Download or read book Hannah s War written by Jan Eliasberg and published by Little, Brown. This book was released on 2020-03-03 with total page 252 pages. Available in PDF, EPUB and Kindle. Book excerpt: A "mesmerizing" re-imagination of the final months of World War II (Kate Quinn, author of The Alice Network), Hannah's War is an unforgettable love story about an exceptional woman and the dangerous power of her greatest discovery. Berlin, 1938. Groundbreaking physicist Dr. Hannah Weiss is on the verge of the greatest discovery of the 20th century: splitting the atom. She understands that the energy released by her discovery can power entire cities or destroy them.
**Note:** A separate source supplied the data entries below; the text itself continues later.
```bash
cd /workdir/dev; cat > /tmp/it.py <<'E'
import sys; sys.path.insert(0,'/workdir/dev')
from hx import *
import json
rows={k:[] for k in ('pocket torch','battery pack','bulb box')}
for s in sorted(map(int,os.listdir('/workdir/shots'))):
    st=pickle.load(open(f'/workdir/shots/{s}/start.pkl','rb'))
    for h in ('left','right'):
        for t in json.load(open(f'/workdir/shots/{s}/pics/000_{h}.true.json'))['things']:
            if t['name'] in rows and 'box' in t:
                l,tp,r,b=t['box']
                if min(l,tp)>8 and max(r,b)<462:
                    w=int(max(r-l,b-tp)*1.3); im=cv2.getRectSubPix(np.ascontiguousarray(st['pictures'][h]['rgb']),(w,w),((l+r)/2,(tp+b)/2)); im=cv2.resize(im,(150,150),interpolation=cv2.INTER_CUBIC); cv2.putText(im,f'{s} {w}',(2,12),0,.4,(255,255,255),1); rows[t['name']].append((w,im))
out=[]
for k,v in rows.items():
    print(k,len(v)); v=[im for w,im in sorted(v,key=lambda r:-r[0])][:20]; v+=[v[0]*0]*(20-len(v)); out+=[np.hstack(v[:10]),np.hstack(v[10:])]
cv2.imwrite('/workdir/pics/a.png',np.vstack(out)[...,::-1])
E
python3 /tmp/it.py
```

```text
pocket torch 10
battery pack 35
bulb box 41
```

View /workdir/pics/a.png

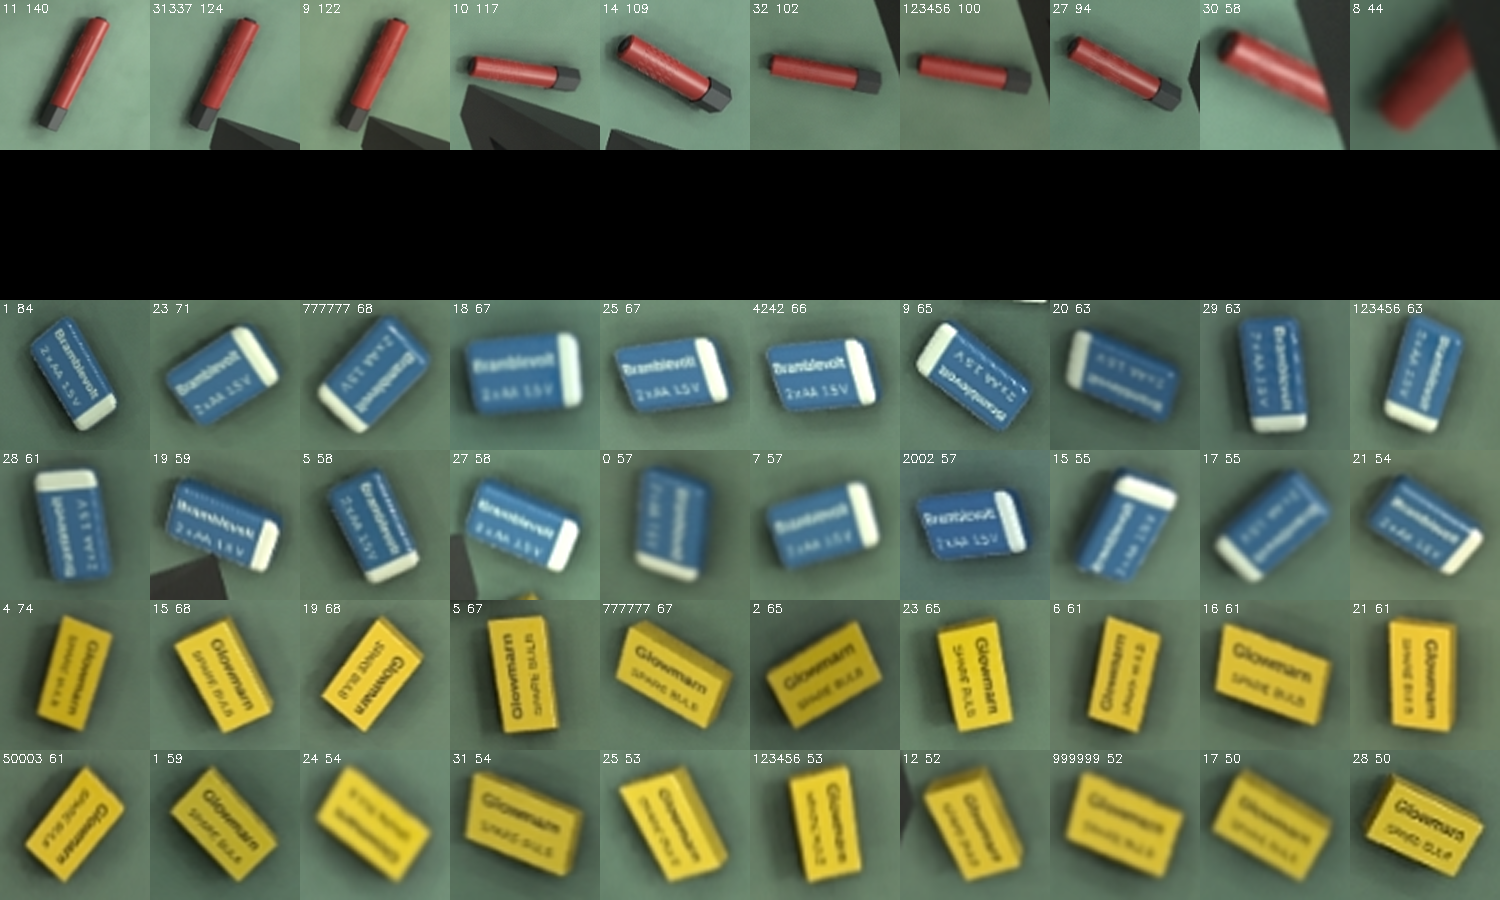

Hannah believes the weapon's creation will secure an end to future wars, but as a Jewish woman living under the harsh rule of the Third Reich, her research is belittled, overlooked, and eventually stolen by her German colleagues. Faced with an impossible choice, Hannah must decide what she is willing to sacrifice in pursuit of science's greatest achievement. New Mexico, 1945. Returning wounded and battered from the liberation of Paris, Major Jack Delaney arrives in the New Mexican desert with a mission: to catch a spy. Someone in the top-secret nuclear lab at Los Alamos has been leaking encoded equations to Hitler's scientists. Chief among Jack's suspects is the brilliant and mysterious Hannah Weiss, an exiled physicist lending her talent to J. Robert Oppenheimer's mission. All signs point to Hannah as the traitor, but over three days of interrogation that separate her lies from the truth, Jack will realize they have more in common than either one bargained for. Hannah's War is a thrilling wartime story of loyalty, truth, and the unforeseeable fallout of a single choice.